A review of absorption properties in silicon-based polymer derived ceramics

Abstract

Design and development of advanced materials for electromagnetic applications and bringing these materials into use is one of the most challenging tasks of materials engineering. Silicon-based polymer derived ceramics (PDCs) are natural candidates for these demanding applications due to their very attractive microstructure and properties. Compared with sintered technical ceramics, such as SiC, Si₃N₄, Al₂O₃ or ZrO_2, polymer derived ceramics offer the possibility of flexible plastic-technical processing, for instance by means of injection molding or extrusion without the employment of additional binder systems. The chemical synthesis permits a purposeful optimization of the polymers with respect to workability, ceramic yield and composition by the substitution of different elements in the basic structure as well as the organic side groups. In many cases the microstructure of PDCs characterized by homogeneous distribution of semiconducting or conducting nano-phases in the amorphous matrix. This can lead to the good microwave absorbing properties. Thus, those materials may not only satisfy the impedance matching but also rapidly attenuate electromagnetic waves. The absorption properties of PDCs can be easily tailored by the design of the molecular precursor, changes in morphology, and volume fraction of the filler particles. Different classes of preceramic polymers are briefly introduced and their absorption properties with adjustable phase compositions and microstructures are presented in this review.

Introduction

The need for microwave absorbers and radar-absorbing materials is ever growing in both civilian and defense-oriented applications because of the increasing use of high operating frequencies and bandwidths, especially the X-band (8.2–12.4 GHz) in electronic systems [1], [2], [3]. As an excellent radar-absorbing material, composite should satisfy the following requirements: (i) it should have a strong absorbing capability and impedance matching characteristic, which means it should have a minimal reflection coefficient (RC), (ii) it should have a wider efficient absorption bandwidth (EAB, the corresponding frequency range with which the RC is smaller than −10 dB), (iii) it is expected to have a low density and high temperature stability when it satisfies the above two requirements, (iv) good mechanical property also becomes a gradually important requirement for radar-absorbing material [4], [5], [6], [7].

A previous study indicated that ferrites and metal powders are the most commonly used absorbing materials in megahertz range because of their good electrical conductivities, magnetic and/or dielectric loss. However, their intrinsic disadvantages (Snoek’s limit and high density) restrict their widespread application in high frequency range. Polymer-based nanocomposites attract great attention as EM absorbers with low density, broad absorption band and high EM loss, however, they cannot be used at high temperatures due to their lower decomposition temperatures. Low density ceramics can offer superior absorption properties in the gigahertz frequency range, excellent chemical stability from ambient to peak operation temperatures, corrosion and radiation resistance.

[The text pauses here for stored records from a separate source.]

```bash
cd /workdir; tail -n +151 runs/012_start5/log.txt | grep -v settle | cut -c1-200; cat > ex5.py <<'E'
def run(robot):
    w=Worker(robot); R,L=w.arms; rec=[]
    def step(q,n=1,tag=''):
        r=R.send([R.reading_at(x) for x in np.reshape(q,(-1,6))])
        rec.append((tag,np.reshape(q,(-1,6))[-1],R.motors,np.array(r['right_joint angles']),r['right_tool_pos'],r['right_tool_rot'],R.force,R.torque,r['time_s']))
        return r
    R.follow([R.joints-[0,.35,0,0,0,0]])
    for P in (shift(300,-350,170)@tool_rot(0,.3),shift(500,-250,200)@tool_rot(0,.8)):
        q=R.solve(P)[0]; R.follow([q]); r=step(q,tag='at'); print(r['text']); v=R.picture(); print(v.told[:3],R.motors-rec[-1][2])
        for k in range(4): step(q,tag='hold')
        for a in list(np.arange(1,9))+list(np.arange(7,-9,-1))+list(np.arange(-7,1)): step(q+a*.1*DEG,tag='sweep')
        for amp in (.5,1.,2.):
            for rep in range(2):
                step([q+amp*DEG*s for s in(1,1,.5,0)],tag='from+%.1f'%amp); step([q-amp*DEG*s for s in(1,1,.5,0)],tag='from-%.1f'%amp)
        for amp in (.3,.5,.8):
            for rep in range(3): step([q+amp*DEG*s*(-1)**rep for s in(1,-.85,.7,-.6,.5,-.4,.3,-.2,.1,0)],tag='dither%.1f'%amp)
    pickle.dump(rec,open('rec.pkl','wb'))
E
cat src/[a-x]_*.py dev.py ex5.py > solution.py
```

Recently, materials such as carbon, SiC, Mn₂O₃, and ZnO have attracted great interest as EM absorbing materials in the GHz frequency range due to their unique chemical and physical properties [8], [9], [10], [11].

Carbon-based materials, especially C nanostructures, 2D graphene and quasi-1D CNTs, are reported as the high-performance absorbing materials because of their soperior intrinsic properties, such as lower density, higher conductivity and higher specific surface area [12], [13], [14]. Silicon carbide (SiC), as a wide band gap semiconductor, possesses good microwave absorption properties [15]. The hybrid materials involving carbon (as the conductive phase) and SiC (as the semi-conductive phase) both disperses in an electrically insulating matrix, thereby offering more possibilities to achieve an promising dielectric loss, according to Lichteneker and Rother’s law [16] and previous investigations [17], [18], [19]. PDCs processing route is an effective way to attain those hybrid materials.

Compared with current technology to produce ceramics, the result of the polymer derived ceramics (PDCs) route shows better characteristics, such as excellent thermomechanical properties, stability, good usability and workability [20]. Changing the chemistry and the architecture of the preceramic precursors, suitable chemical modification of the preceramic precursors, and tuning the microstructure of the PDCs all can lead to an enormous improvement in the properties of PDCs and thereby increase their potential applications [21]. Specifically, the absorption properties of such composites can be tailored through changes in composition, morphology, and volume fraction of the filler particles. This paper offers a perspective on the experimental efforts toward the development of microwave absorbers based on polymer derived ceramics.